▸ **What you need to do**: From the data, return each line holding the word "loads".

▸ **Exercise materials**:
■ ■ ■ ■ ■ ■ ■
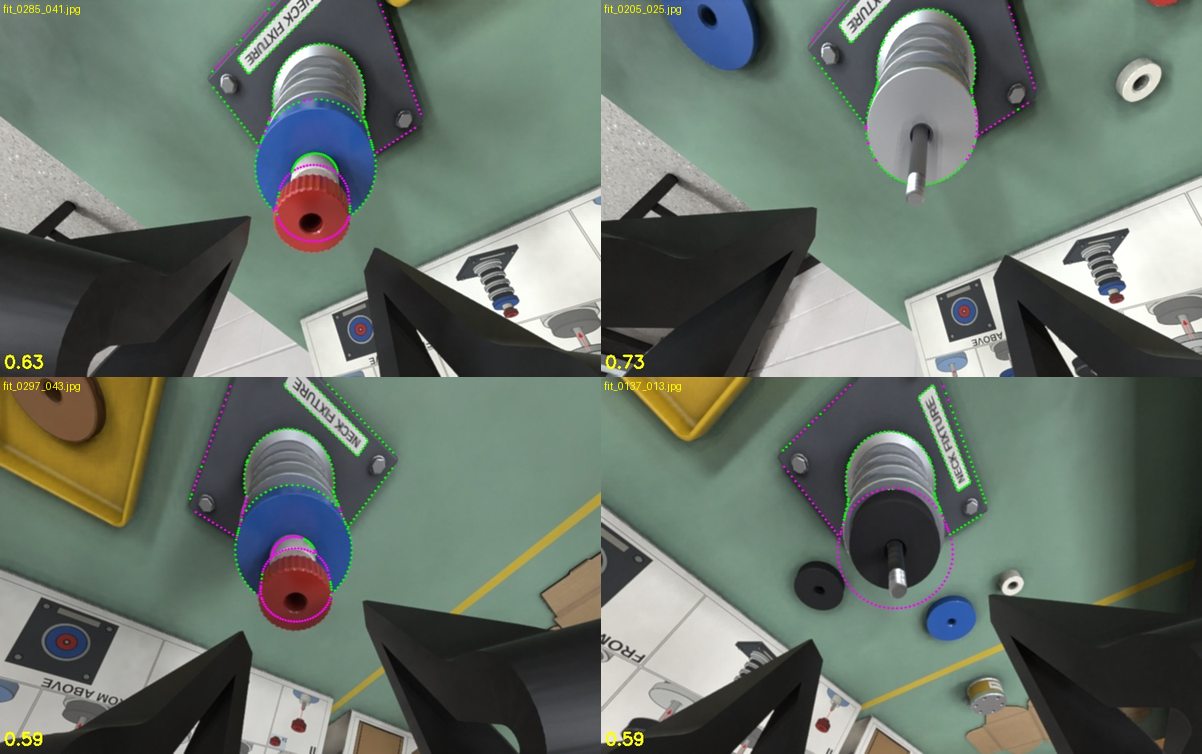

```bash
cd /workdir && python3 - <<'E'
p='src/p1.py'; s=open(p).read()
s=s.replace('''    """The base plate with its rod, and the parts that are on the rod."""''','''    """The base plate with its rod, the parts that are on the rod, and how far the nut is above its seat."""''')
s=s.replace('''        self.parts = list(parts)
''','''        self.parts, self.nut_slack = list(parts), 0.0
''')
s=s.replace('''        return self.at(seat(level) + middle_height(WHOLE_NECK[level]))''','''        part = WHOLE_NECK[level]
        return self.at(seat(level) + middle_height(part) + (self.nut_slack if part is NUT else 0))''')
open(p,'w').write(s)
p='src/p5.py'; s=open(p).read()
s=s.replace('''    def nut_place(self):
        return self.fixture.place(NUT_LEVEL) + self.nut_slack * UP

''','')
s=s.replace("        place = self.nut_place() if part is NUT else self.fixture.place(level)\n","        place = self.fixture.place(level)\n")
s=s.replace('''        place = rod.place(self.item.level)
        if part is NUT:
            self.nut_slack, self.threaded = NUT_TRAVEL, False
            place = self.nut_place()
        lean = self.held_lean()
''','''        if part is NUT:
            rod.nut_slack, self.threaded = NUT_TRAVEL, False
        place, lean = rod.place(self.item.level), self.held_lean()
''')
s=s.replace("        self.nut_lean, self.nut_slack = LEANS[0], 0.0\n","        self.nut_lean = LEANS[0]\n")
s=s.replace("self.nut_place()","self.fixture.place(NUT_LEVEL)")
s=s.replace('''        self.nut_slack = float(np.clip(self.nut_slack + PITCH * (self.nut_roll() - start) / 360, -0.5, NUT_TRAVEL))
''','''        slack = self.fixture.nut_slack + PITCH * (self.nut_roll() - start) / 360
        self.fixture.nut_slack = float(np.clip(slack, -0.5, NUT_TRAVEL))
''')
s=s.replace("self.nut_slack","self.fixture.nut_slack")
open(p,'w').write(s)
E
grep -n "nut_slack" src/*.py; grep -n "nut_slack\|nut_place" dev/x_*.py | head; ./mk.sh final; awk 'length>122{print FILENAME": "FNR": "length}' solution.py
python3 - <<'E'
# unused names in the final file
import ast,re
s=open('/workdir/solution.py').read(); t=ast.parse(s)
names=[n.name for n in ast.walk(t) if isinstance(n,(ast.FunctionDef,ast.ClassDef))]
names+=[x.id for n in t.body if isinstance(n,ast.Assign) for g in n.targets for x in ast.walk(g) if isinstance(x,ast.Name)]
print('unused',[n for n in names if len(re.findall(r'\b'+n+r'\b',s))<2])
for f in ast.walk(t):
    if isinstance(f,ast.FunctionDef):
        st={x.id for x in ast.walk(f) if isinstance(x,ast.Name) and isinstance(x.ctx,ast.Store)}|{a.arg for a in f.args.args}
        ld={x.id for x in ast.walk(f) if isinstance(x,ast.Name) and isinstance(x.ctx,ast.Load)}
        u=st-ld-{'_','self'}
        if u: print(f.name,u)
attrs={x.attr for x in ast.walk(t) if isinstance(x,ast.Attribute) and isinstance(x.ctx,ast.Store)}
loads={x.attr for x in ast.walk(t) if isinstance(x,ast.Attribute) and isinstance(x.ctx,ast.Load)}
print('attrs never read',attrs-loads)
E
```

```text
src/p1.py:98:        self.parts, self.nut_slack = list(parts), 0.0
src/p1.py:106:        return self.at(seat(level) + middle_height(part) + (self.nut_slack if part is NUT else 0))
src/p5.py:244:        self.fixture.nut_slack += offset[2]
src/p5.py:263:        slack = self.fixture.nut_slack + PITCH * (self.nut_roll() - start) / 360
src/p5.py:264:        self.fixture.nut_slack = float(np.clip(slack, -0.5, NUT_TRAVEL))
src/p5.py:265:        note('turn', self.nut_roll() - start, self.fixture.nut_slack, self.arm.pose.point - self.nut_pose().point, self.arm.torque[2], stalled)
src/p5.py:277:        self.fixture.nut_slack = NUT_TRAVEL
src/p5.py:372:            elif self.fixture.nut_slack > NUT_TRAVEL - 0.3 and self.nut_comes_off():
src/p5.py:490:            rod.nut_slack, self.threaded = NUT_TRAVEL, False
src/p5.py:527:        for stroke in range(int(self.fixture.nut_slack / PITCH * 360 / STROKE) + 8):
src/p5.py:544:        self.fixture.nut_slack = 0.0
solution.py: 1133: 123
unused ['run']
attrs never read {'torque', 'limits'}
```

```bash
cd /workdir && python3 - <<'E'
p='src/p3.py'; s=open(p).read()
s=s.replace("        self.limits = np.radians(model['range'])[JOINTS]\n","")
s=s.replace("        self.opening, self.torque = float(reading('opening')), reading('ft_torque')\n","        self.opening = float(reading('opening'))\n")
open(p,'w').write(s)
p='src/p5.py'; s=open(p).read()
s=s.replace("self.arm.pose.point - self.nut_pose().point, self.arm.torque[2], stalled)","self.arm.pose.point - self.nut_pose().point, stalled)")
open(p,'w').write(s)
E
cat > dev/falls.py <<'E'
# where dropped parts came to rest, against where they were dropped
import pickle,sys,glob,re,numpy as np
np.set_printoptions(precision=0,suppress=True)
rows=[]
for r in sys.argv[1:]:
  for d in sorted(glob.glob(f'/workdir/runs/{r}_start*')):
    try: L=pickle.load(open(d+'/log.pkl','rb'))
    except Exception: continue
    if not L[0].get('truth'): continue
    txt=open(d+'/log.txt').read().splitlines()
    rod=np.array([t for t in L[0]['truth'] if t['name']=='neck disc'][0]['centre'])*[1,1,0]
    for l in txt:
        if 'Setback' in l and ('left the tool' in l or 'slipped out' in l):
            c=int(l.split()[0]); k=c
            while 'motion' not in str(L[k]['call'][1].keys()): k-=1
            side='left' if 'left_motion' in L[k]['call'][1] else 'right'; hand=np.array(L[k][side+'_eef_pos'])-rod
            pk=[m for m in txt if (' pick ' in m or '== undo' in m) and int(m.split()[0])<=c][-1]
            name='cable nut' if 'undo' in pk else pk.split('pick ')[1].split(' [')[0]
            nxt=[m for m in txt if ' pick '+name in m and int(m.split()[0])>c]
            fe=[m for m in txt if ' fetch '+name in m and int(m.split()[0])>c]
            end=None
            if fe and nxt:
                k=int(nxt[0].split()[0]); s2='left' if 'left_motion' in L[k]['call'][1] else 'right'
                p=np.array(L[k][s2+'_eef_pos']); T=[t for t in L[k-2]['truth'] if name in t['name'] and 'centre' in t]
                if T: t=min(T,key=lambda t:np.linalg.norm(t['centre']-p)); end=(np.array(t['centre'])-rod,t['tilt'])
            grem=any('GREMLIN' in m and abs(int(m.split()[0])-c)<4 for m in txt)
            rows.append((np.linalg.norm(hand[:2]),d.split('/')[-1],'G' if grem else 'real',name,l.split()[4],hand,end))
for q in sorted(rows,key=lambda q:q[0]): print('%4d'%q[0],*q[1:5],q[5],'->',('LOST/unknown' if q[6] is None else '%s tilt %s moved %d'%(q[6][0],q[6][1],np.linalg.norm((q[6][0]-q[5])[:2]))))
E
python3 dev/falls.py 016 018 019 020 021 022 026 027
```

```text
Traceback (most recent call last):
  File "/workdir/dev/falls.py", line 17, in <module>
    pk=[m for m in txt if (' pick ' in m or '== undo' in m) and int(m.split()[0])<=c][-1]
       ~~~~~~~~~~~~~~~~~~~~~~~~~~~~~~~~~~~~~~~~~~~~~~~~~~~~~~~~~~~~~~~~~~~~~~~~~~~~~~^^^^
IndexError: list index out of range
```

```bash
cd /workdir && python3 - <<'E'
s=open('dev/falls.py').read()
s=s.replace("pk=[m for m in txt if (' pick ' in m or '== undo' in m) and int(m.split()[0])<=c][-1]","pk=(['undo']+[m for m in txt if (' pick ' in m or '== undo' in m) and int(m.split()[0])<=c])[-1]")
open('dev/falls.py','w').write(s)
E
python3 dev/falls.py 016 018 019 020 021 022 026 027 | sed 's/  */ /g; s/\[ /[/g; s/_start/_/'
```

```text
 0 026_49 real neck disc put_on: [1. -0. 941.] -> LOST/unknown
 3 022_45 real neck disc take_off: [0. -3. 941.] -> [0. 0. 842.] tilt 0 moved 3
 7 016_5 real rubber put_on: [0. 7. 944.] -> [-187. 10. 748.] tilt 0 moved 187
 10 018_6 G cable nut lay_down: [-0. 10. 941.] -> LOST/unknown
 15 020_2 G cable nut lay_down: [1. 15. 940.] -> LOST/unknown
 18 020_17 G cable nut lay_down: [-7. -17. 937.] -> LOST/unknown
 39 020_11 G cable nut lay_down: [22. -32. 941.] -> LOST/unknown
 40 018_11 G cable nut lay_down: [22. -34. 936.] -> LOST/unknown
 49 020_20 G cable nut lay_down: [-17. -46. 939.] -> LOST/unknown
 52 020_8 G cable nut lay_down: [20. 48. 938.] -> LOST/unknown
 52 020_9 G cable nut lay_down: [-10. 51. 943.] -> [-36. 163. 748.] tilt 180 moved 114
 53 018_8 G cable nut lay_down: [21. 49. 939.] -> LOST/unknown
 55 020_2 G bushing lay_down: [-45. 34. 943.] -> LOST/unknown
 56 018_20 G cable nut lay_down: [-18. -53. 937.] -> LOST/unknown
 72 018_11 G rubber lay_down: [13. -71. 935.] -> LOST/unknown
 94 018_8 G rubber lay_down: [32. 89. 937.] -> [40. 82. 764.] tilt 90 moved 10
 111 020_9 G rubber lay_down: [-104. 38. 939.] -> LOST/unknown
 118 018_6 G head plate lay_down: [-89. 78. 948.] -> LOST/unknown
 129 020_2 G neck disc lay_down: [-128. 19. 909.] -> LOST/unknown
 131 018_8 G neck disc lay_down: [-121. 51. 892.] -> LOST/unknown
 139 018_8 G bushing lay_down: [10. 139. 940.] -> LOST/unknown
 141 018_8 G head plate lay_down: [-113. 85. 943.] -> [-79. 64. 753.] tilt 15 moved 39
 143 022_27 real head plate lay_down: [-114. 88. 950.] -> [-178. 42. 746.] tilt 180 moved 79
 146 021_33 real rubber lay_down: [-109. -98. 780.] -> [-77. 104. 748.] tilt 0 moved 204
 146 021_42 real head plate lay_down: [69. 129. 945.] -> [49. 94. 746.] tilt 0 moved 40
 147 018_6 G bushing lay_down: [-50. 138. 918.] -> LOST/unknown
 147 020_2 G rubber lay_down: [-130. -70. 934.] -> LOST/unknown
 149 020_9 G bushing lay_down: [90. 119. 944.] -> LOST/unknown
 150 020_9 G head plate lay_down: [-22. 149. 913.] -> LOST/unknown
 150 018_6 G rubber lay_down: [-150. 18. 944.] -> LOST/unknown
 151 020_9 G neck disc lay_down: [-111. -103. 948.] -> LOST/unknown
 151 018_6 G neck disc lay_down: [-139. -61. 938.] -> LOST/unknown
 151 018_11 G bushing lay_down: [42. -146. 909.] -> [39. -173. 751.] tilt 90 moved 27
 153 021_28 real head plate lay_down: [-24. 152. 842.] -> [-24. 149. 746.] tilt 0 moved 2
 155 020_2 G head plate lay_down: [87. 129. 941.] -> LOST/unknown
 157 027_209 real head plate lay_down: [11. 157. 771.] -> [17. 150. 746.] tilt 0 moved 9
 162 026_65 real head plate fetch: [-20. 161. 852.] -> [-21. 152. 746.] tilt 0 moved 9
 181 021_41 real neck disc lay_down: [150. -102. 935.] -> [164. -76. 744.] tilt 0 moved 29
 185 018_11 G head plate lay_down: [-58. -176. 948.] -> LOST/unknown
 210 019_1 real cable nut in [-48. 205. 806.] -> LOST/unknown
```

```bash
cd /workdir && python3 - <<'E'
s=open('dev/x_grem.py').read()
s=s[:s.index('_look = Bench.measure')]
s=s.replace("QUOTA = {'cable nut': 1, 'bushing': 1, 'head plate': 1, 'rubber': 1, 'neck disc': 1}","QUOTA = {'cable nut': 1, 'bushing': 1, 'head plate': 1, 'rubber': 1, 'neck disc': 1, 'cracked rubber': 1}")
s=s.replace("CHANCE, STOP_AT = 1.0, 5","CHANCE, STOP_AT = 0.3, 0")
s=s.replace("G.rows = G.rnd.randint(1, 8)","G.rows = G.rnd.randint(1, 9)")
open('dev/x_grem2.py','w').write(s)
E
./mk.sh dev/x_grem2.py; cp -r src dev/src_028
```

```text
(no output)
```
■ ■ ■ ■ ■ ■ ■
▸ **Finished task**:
loads={x.attr for x in ast.walk(t) if isinstance(x,ast.Attribute) and isinstance(x.ctx,ast.Load)}
print('attrs never read',attrs-loads)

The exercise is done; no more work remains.